Egyptian Premier League
- Season: 1952–53
- Dates: 14 November 1952 – 2 August 1953
- Champions: Al Ahly (4th title)
- Relegated: Port Fuad relegated after playing playoffs with Ismaily and Teram
- Matches played: 89
- Goals scored: 322 (3.62 per match)
- Top goalscorer: El-Dhizui (18 goals)
- Biggest home win: Zamalek 6–0 El Sekka El Hadid (30 November 1952)
- Biggest away win: Zamalek 1–4 Al Masry (10 April 1953)
- Highest scoring: Teram 4–7 Ismaily (24 May 1953)

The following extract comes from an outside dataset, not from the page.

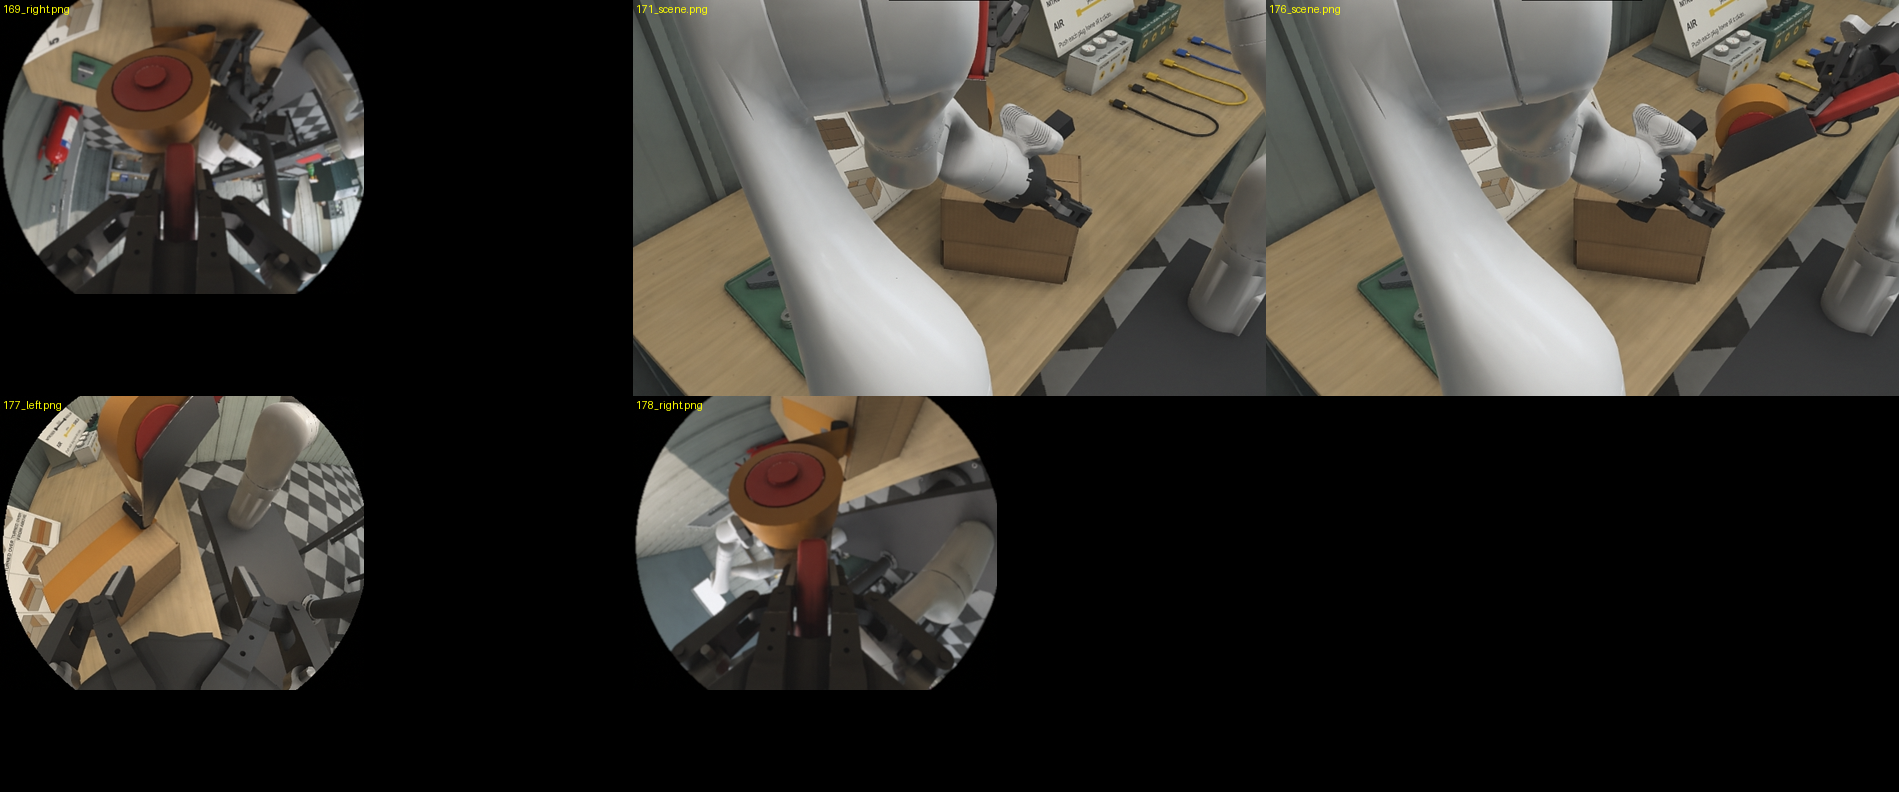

= 1952–53 Egyptian Premier League =

The 1952–53 Egyptian Premier League started in November 1952. Al Ahly were crowned champions for the fourth time in the club's history.

== League table ==

| Pos | Club | Pld | W | D | L | F | A | Pts |
|---|---|---|---|---|---|---|---|---|
| 1 | Al Ahly (C) | 18 | 12 | 4 | 2 | 37 | 23 | 28 |
| 2 | Zamalek | 18 | 10 | 6 | 2 | 33 | 19 | 26 |
| 3 | Al Masry | 18 | 10 | 4 | 4 | 40 | 23 | 24 |
| 4 | Tersana SC | 18 | 9 | 2 | 7 | 42 | 38 | 20 |
| 5 | El Sekka El Hadid | 18 | 7 | 5 | 6 | 32 | 33 | 19 |
| 6 | Al Ittihad | 18 | 8 | 2 | 8 | 36 | 32 | 18 |
| 7 | Olympic | 18 | 6 | 2 | 10 | 29 | 35 | 14 |
| 8 | Port Fuad (R) | 18 | 5 | 3 | 10 | 22 | 31 | 13 |
| 9 | Ismaily SC | 18 | 4 | 3 | 11 | 27 | 41 | 11 |
| 10 | Teram | 18 | 1 | 5 | 12 | 19 | 42 | 7 |

 (C)= Champions, (R)= Relegated, Pld = Matches played; W = Matches won; D = Matches drawn; L = Matches lost; F = Goals for; A = Goals against; ± = Goal difference; Pts = Points.